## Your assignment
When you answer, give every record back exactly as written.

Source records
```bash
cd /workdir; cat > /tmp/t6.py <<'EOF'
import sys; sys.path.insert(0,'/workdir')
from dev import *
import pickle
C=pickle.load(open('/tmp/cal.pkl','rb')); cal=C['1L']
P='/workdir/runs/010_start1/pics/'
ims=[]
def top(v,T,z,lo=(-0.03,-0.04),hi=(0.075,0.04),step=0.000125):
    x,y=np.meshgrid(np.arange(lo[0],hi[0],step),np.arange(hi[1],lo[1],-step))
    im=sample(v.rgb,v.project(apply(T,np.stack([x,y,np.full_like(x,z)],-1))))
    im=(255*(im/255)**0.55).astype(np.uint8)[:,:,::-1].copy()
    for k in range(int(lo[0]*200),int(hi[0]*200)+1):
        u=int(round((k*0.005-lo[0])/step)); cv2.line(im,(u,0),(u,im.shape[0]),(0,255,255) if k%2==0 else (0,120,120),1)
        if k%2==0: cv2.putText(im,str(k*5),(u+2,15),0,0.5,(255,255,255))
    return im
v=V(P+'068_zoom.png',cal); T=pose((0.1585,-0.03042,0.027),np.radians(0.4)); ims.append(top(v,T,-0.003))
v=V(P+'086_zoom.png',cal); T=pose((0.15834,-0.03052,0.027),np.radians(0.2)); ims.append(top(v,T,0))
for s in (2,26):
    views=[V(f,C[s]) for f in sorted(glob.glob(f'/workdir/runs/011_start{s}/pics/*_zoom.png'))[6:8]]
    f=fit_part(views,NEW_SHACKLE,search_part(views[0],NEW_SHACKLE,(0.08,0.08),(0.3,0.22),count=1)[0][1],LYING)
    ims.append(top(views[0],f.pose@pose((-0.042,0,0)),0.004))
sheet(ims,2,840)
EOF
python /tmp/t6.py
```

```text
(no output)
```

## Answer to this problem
```bash
cd /workdir; cat > /tmp/t6.py <<'EOF'
import sys; sys.path.insert(0,'/workdir')
from dev import *
import pickle
C=pickle.load(open('/tmp/cal.pkl','rb')); cal=C['1L']
P='/workdir/runs/010_start1/pics/'
ims=[]
def top(v,T,z,lo=(-0.03,-0.04),hi=(0.075,0.04),step=0.000125):
    x,y=np.meshgrid(np.arange(lo[0],hi[0],step),np.arange(hi[1],lo[1],-step))
    im=sample(v.rgb,v.project(apply(T,np.stack([x,y,np.full_like(x,z)],-1))))
    im=(255*(im/255)**0.55).astype(np.uint8)[:,:,::-1].copy()
    for k in range(int(lo[0]*200),int(hi[0]*200)+1):
        u=int(round((k*0.005-lo[0])/step)); cv2.line(im,(u,0),(u,im.shape[0]),(0,255,255) if k%2==0 else (0,120,120),1)
        if k%2==0: cv2.putText(im,str(k*5),(u+2,15),0,0.5,(255,255,255))
    return im
v=V(P+'068_zoom.png',cal); T=pose((0.1585,-0.03042,0.027),np.radians(0.4)); ims.append(top(v,T,-0.003))
v=V(P+'086_zoom.png',cal); T=pose((0.15834,-0.03052,0.027),np.radians(0.2)); ims.append(top(v,T,0))
for s in (2,26):
    views=[V(f,C[s]) for f in sorted(glob.glob(f'/workdir/runs/011_start{s}/pics/*_zoom.png'))[6:8]]
    f=fit_part(views,NEW_SHACKLE,search_part(views[0],NEW_SHACKLE,(0.08,0.08),(0.3,0.22),count=1)[0][1],LYING)
    ims.append(top(views[0],f.pose@pose((-0.042,0,0)),0.004))
sheet(ims,2,840)
EOF
python /tmp/t6.py
```

```text
(no output)
```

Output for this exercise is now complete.